If such an obligation were not to exist, rightholders could render user’s rights absolutely ineffective. Through contractual and technological conditions, as part of their digital distribution systems, publishers and other rightholders can tailor and segment the relevant markets around areas in which copyright exceptions normally apply. The privileging uses of protected works offered by so called ‘exceptions’ thereby fall victim to private ordering and generate societal costs of a copyright system deprived of the balancing effects of exceptions limitations (European Copyright Society, 2017). Such an obligation that directly derives from fundamental rights would be subject to the principle of proportionality, to avoid that rightholders face excessive ‘obligations to license’ and would have to incur the resulting transaction costs.

A copyright institution as a guarantor of access under fair conditions

An institutional framework that administers access to works for specific purposes, and potentially supports the negotiations for reasonable and fair licensing arrangements, would be instrumental in ‘administering proportionality’ for an access right under copyright law. An EU copyright institution (Geiger & Mangal, 2022, also Frosio & Geiger, 2021) equipped with quasi-judicial competences could be key in resolving negotiation deadlocks between users and rightholders and in ensuring the exercise of user rights in practice. Such an institution could also negotiate best practices for providing access (either by suitable licenses, or by facilitating the provision of appropriate format copies) and help to formulate proposals for legislative reforms.
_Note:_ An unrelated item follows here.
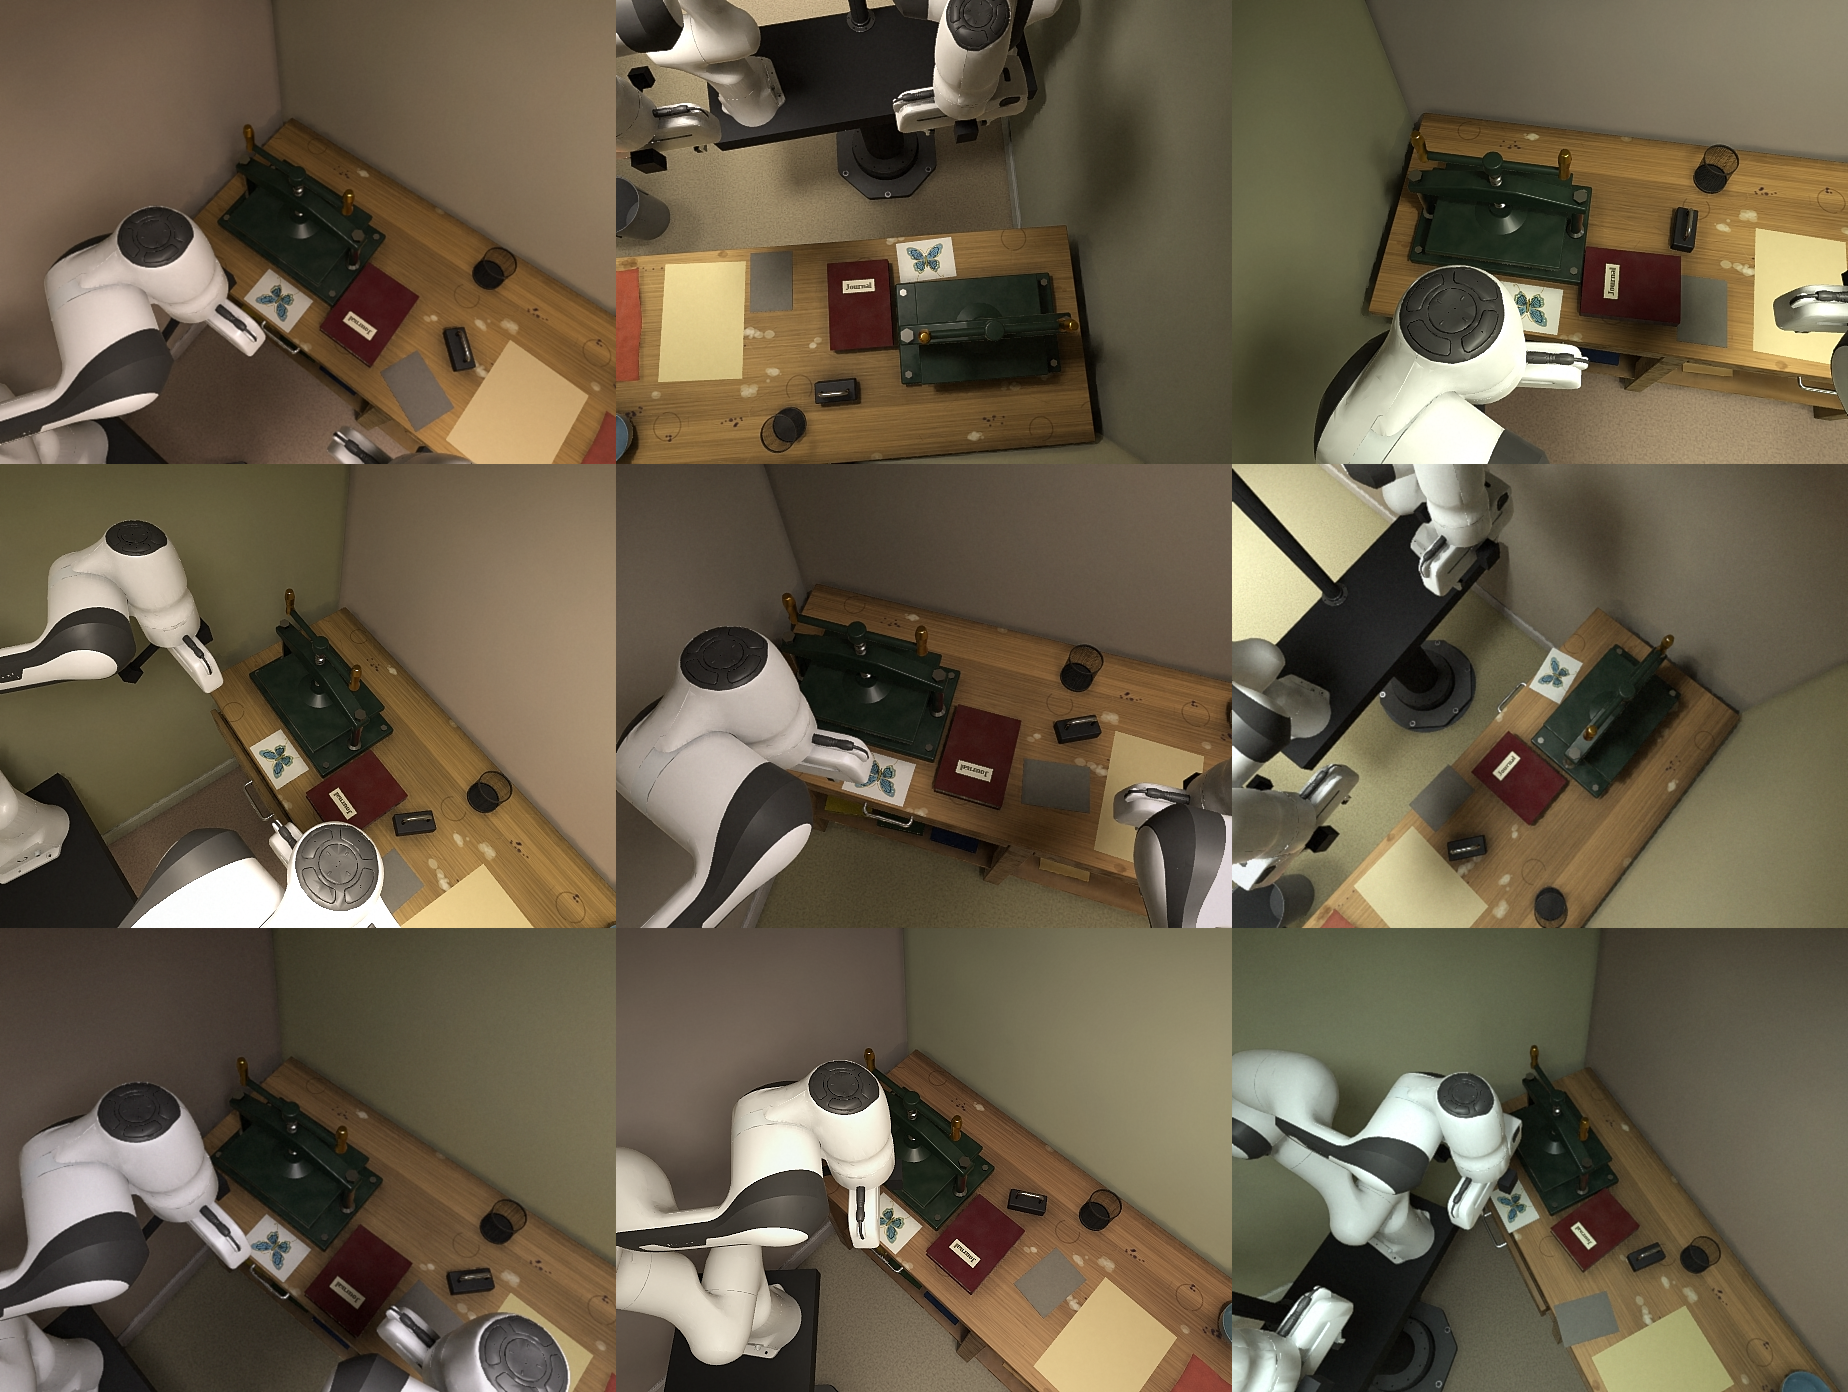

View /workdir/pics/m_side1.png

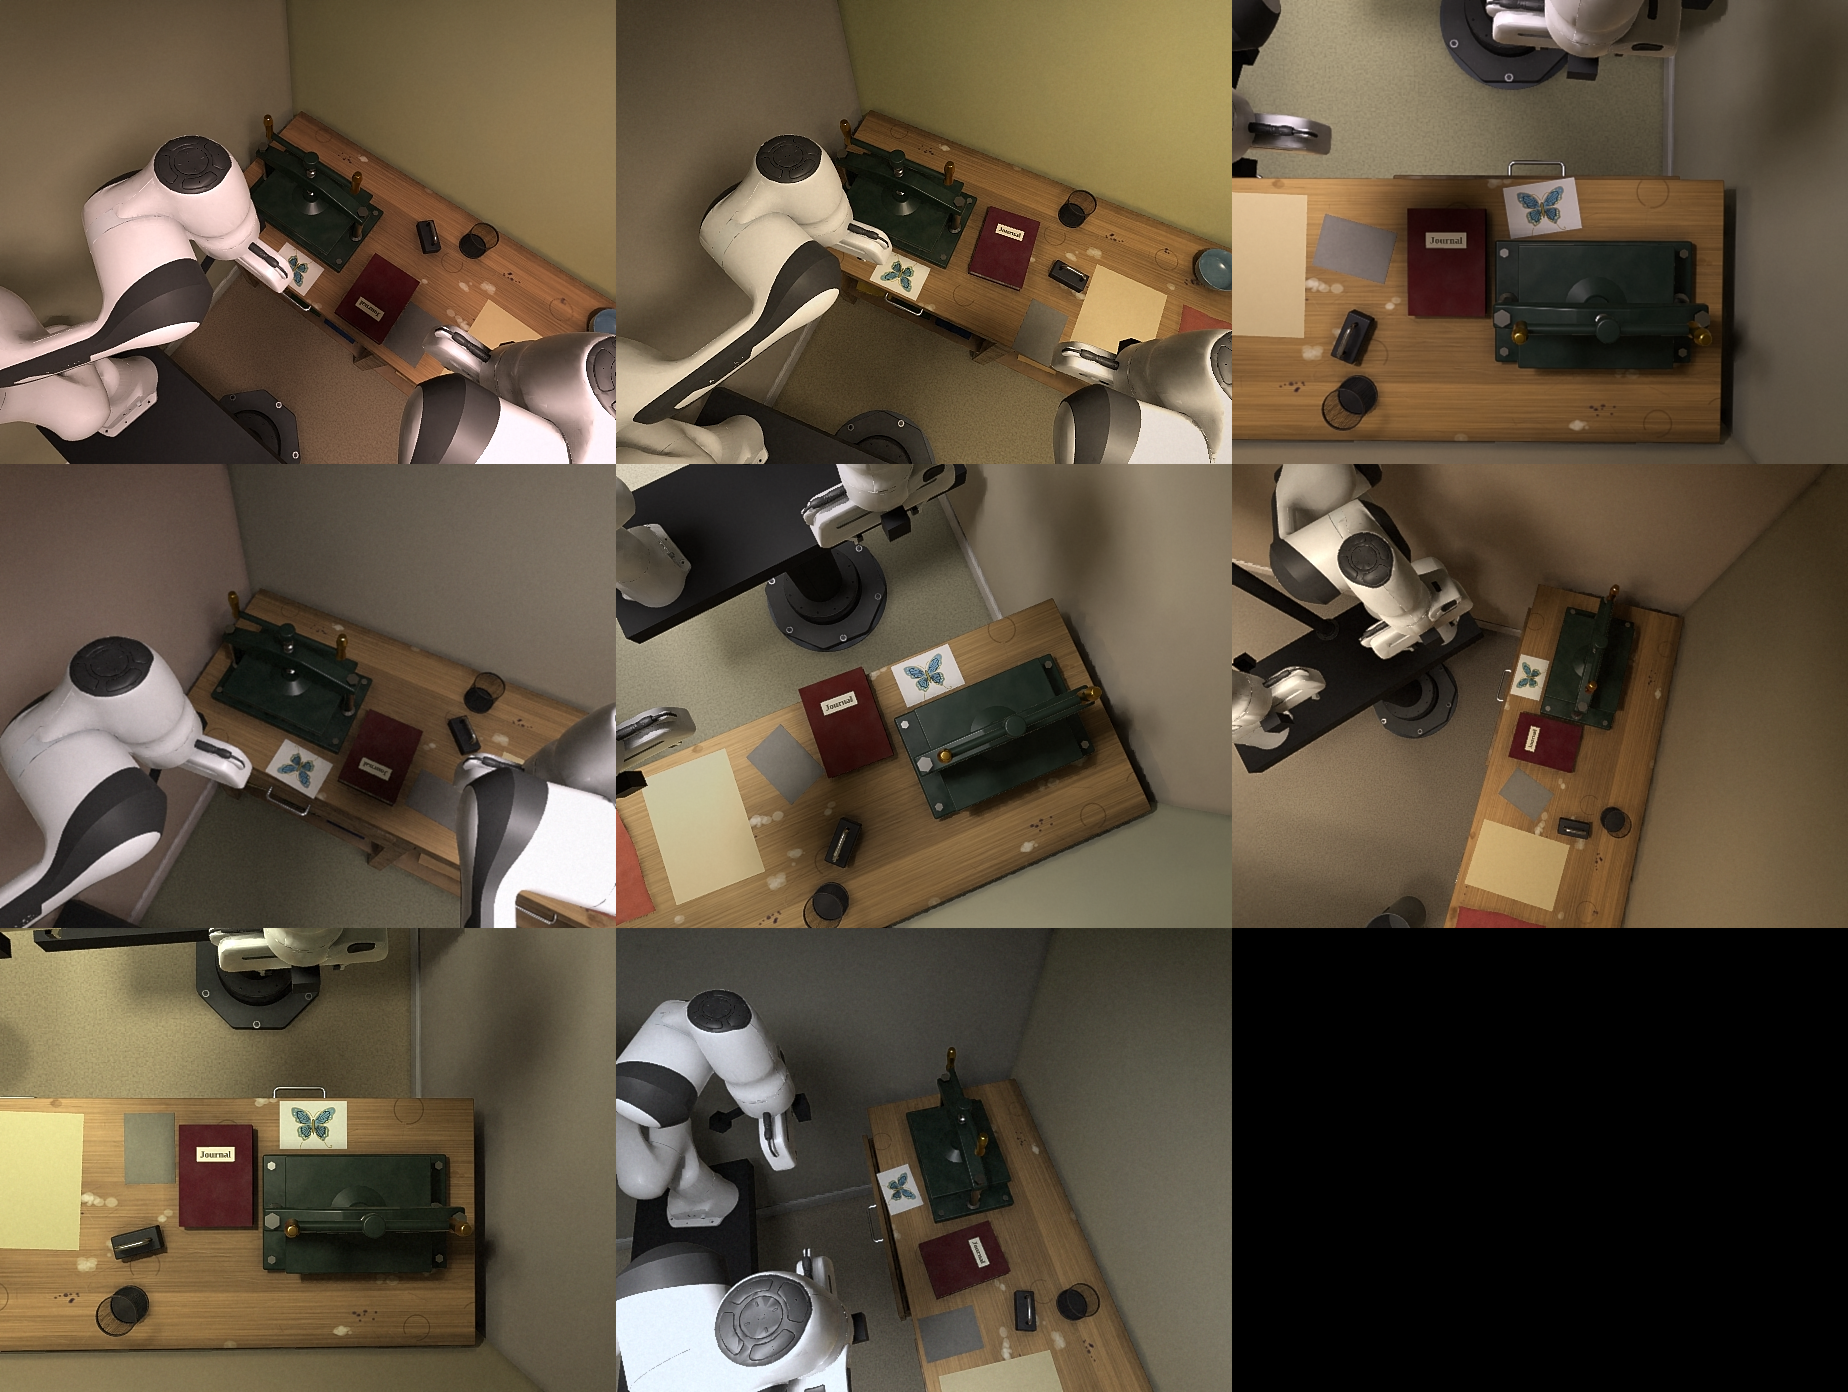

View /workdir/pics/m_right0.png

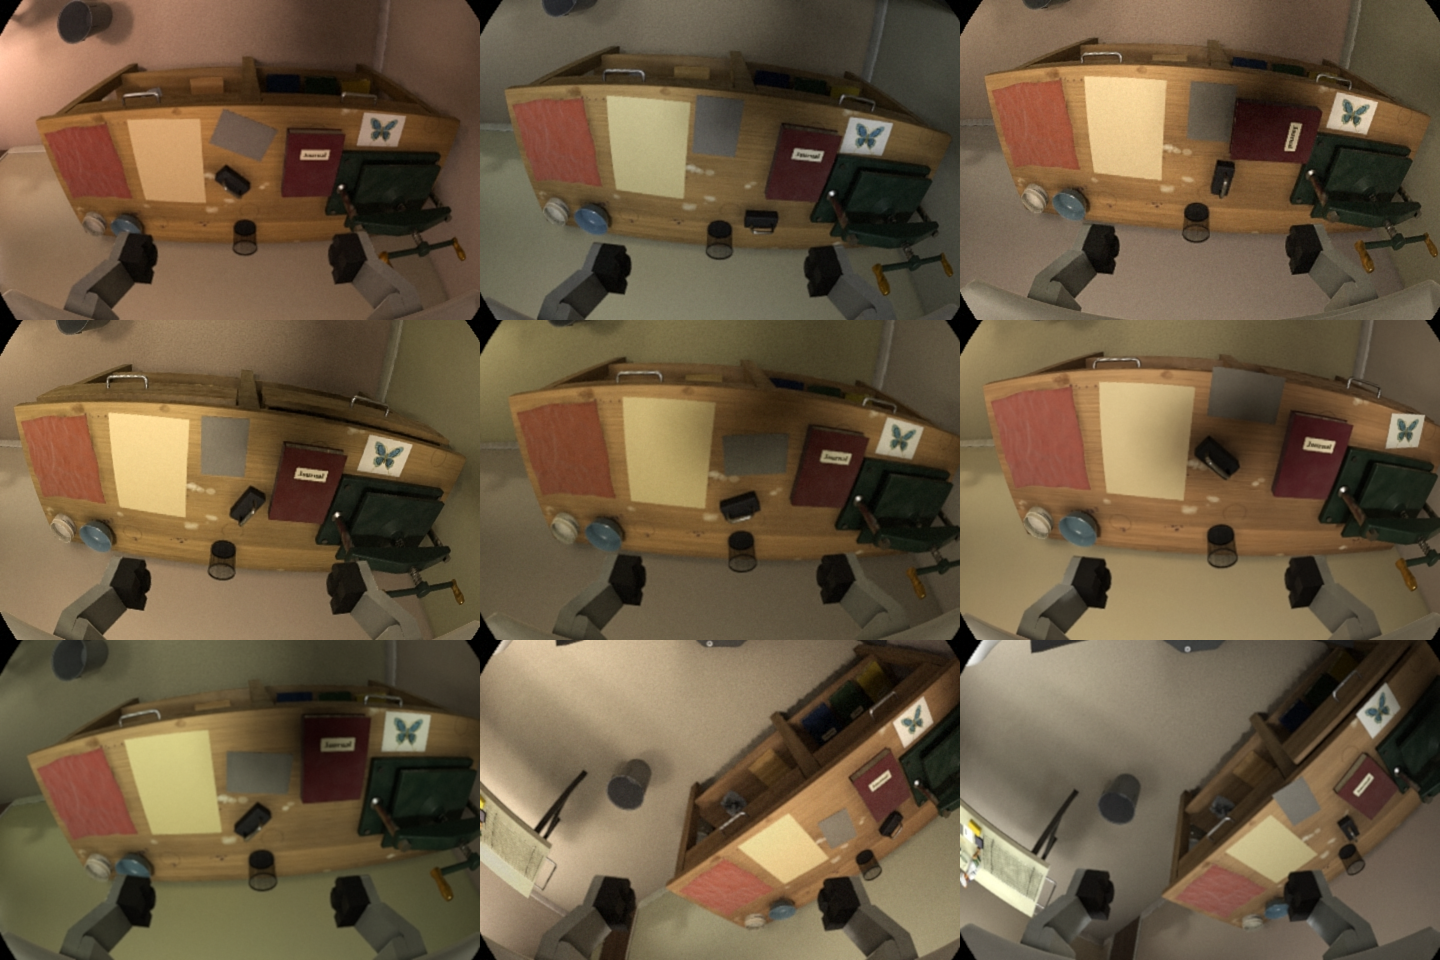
It could also be tasked with conducting studies and research on the economic parameters that determine the conditions attached to an obligation to provide access. For example, fair conditions for access could, in terms of value and process, be determined by standards inspired from FRAND-obligations in patent law or the essential facilities doctrine in competition law. Furthermore, it could reflect and provide policy guidance when remuneration-based limitation systems ensuring access for research, teaching and cultural participation would be a workable solution to the access-problem (Geiger, Schönherr & Jütte, 2024).

Without access to copyrighted work there can be no creativity and where there is no creativity, the social contract behind copyright is broken. “With great powers comes great responsibilities”, as the biblical saying goes. It is time to enforce this social bargain so that copyright can benefit creators and the broader society at the same time and to make the EU a vibrant space for cultural participation and creativity (European Copyright Society, 2023).


[1] Christophe Geiger is Professor of law at the Luiss Guido Carli University in Rome (Italy).

[2] Bernd Justin Jütte is Assistant Professor in Intellectual Property Law, University College Dublin, Sutherland School of Law (Ireland) and Visiting Professor at Luiss Guido Carli University in Rome (Italy).